A lot of my overall goals are more personal, like raising my kids to make it so that other women don't feel this way—I have two sons—to make it so that that's not a thing, although I think it will always be a thing. Or taking care of my parents or making the most of the time that I have, knowing that it's finite. But you know, in terms of career, I think arguing at the Supreme Court, getting more cases that are high profile where I'm the lead and sort of the presumptive authority on what we're going to do—because those positions are very hard to get and for a variety of reasons. But I think that I would feel good about that if that happened more often in my cases. And I can see it possibly moving in that trajectory, so it's not hopeless. I mean, I really enjoy mentoring and I would love to find a way to do that. I also think I'd be a good mediator, but I'd have to figure out "How do I become a mediator?" and that seems daunting. But those are the things that are exciting to me.

Khurram Naik: I think there are obvious things about becoming a federal judge that are appealing: the influence you have, the variety of matters you take on, that impact you have on society. What is underrated about becoming a federal judge?

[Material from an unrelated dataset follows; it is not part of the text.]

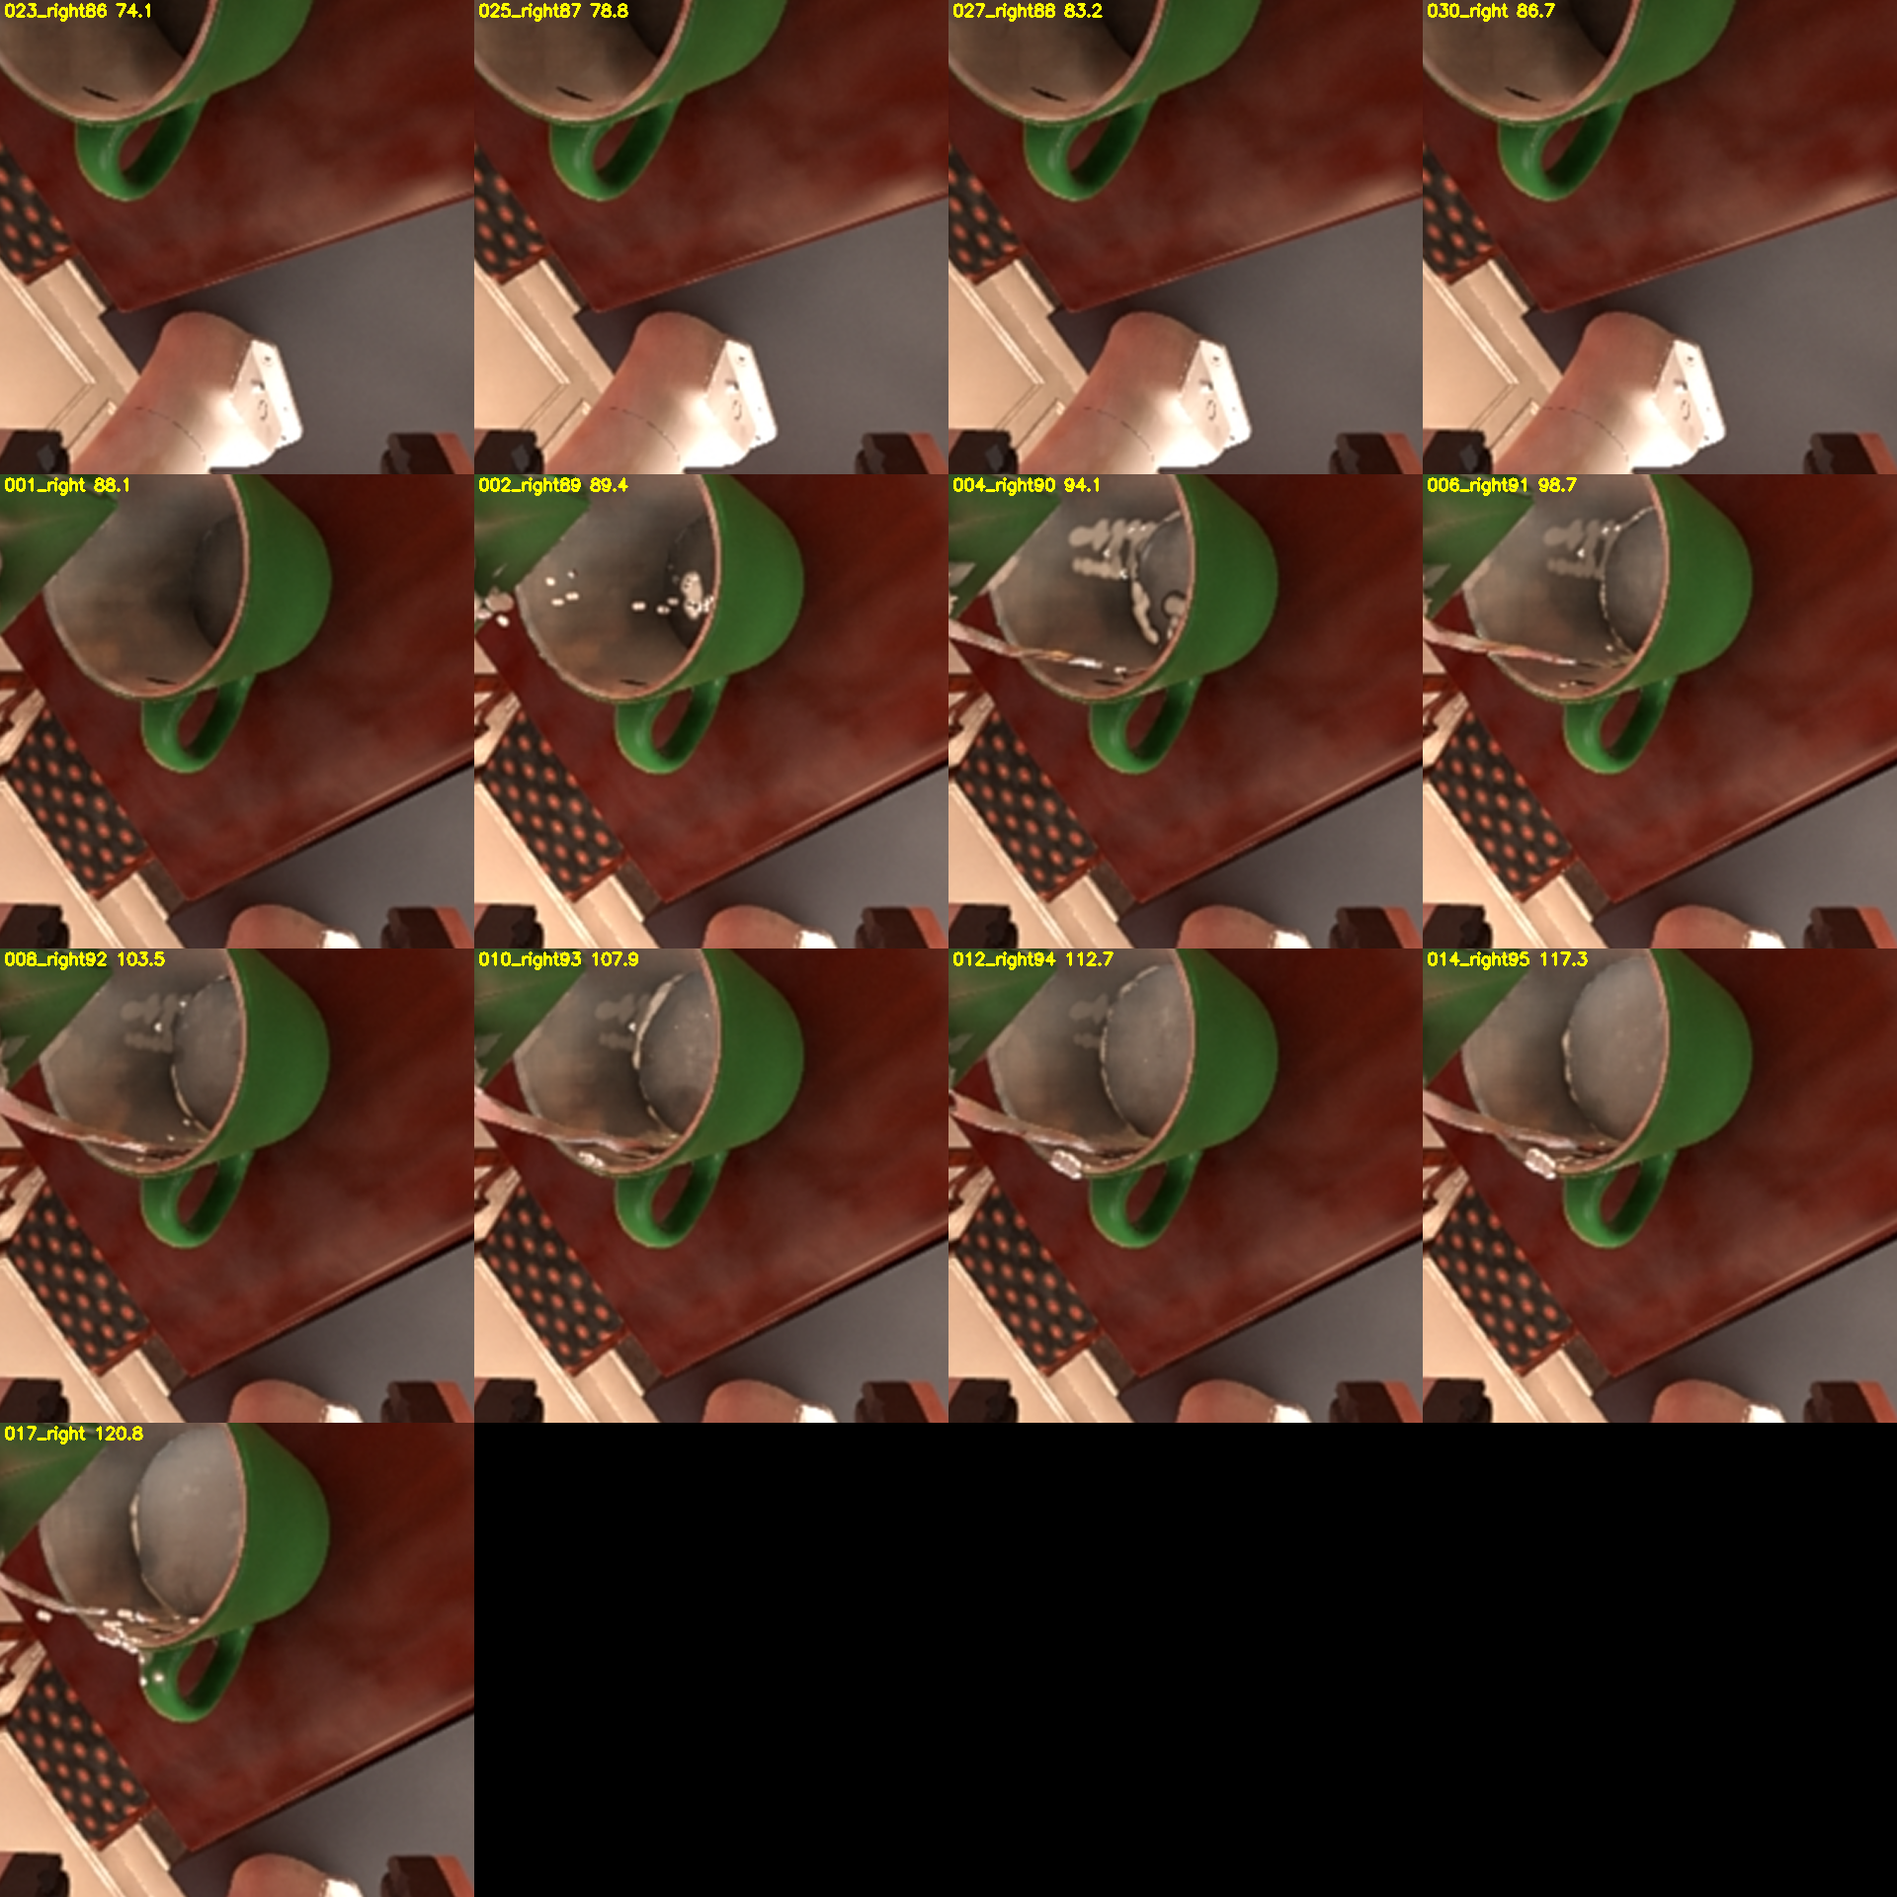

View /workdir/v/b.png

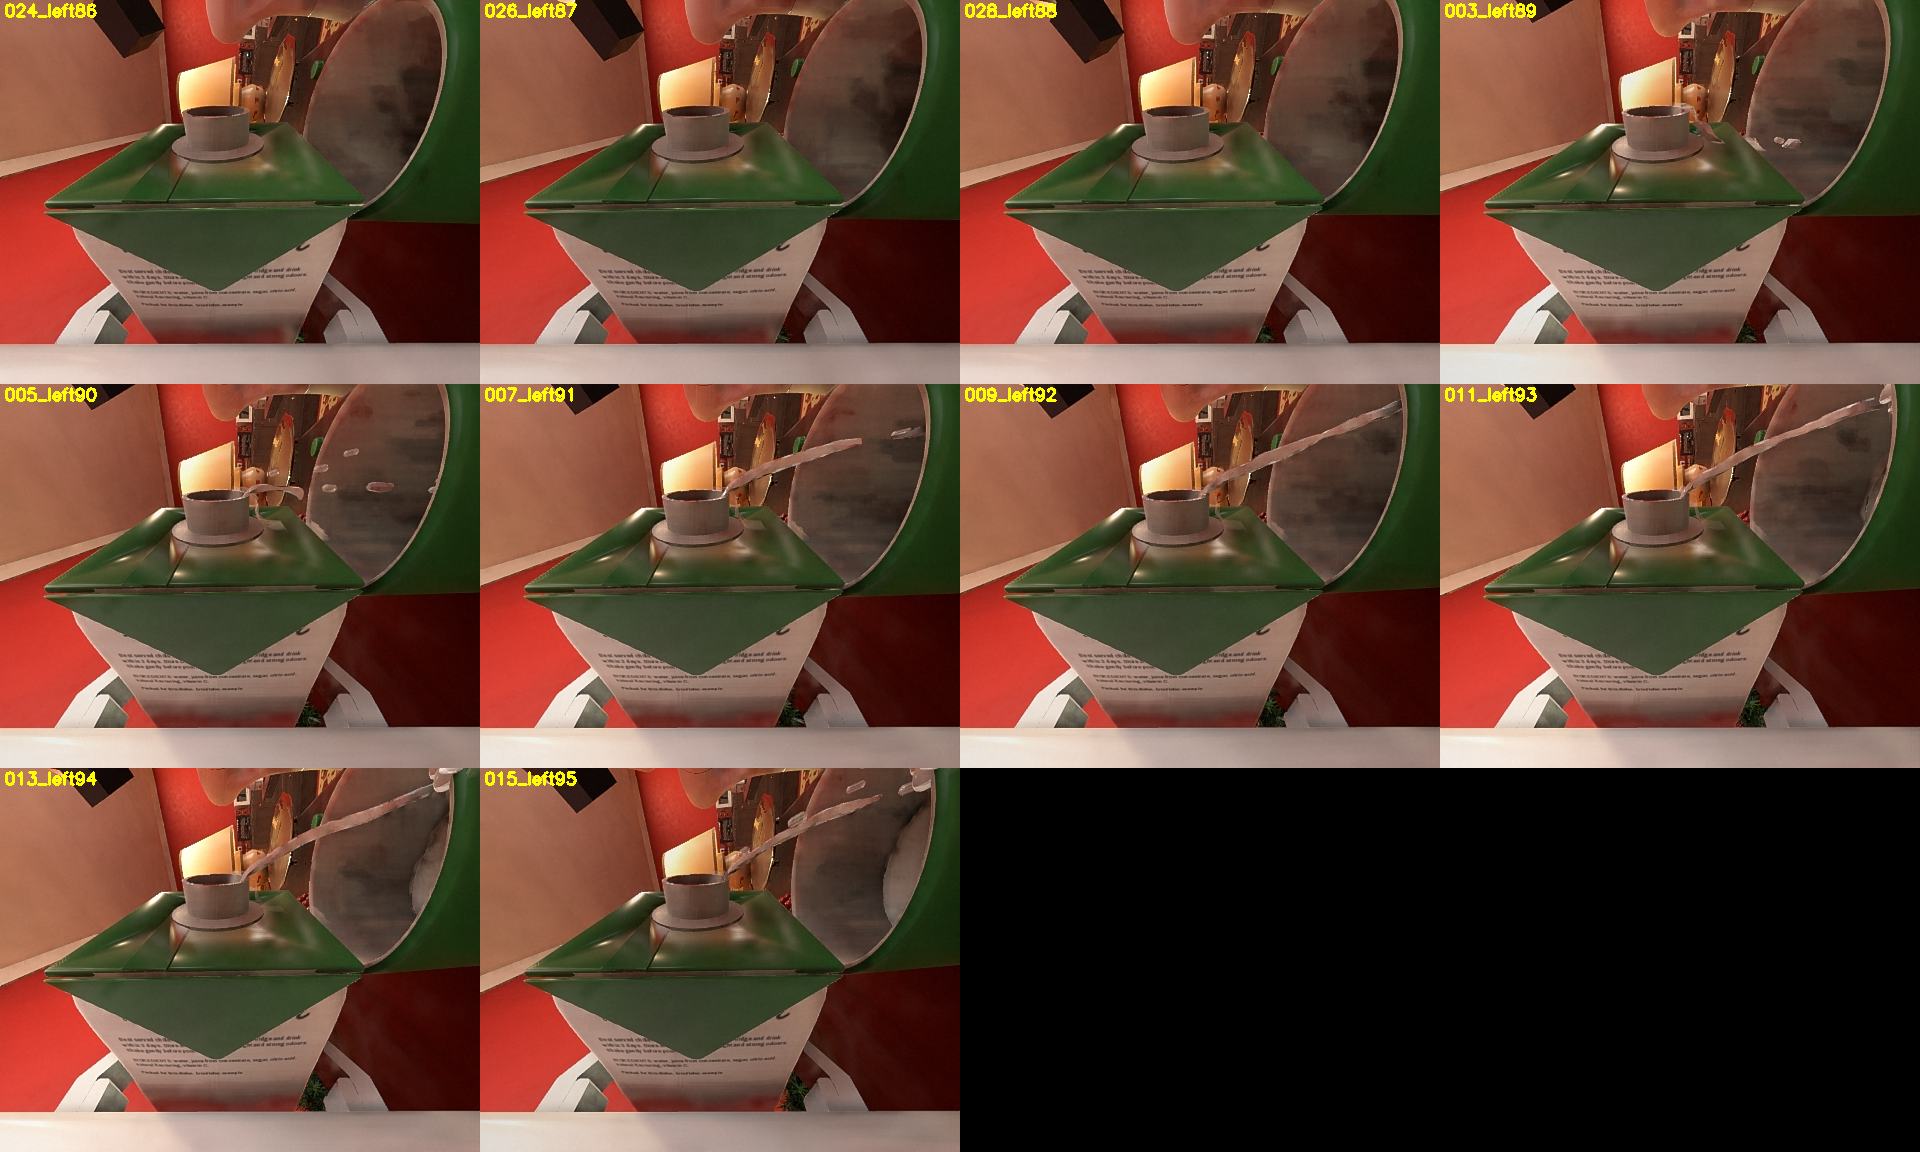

Ambika Kumar: Underrated? I don't know. I mean, I think just the ability, especially in the area of criminal law, to have the ability to look at somebody standing in front of me, make an assessment about what's going to happen to them is very meaningful. I also—to be clear, there are definitely drawbacks. I interviewed a few judges when I did this before I applied, and it's clear to me that it is not the life for everybody. And particularly right now, I'm not sure. You know, if I were the judges that were holding unconstitutional executive orders, I don't know. I mean, it would be thrilling in some ways, but it would also be scary in some ways. Just like, you know, leaving the country and coming back as someone who's brown—yes, a citizen, but still brown—is also terrifying. So not terrifying, but it is worrisome, and the fact that I have to worry about it is terrifying. I think judges have the ability to help shape the profession in the sense that, you know, when I'm talking about women and men or younger lawyers, older lawyers—some judges have a rule that's like, "We want more junior lawyers to argue." I think there's a lot of authority and power in a judge, particularly a district court judge, who has more of an ability to affect the day-to-day life of the people that are clerking for them, that appear before them, whether client or not. But and by being an example, that hopefully deter stereotypes.

Khurram Naik: Well, I'm looking forward to your potential confirmation in the coming years.

Ambika Kumar: It's not going to happen, but that's okay. Maybe, maybe.

Khurram Naik: Ambika, this was exactly what I hoped it would be. It was such a great glimpse into your really unique career path, how you think. Yeah, I’m not going to use the "S" word, I've already said it too many times. But yeah, I just think it's very easy to talk to you and you have a lot to share that I think is very relevant for lawyers at any stage of their career. So I really appreciate your direct communication as you said. So I just appreciate how much you have to share here and hopefully we can do this again.

Ambika Kumar: Thanks, I appreciate it.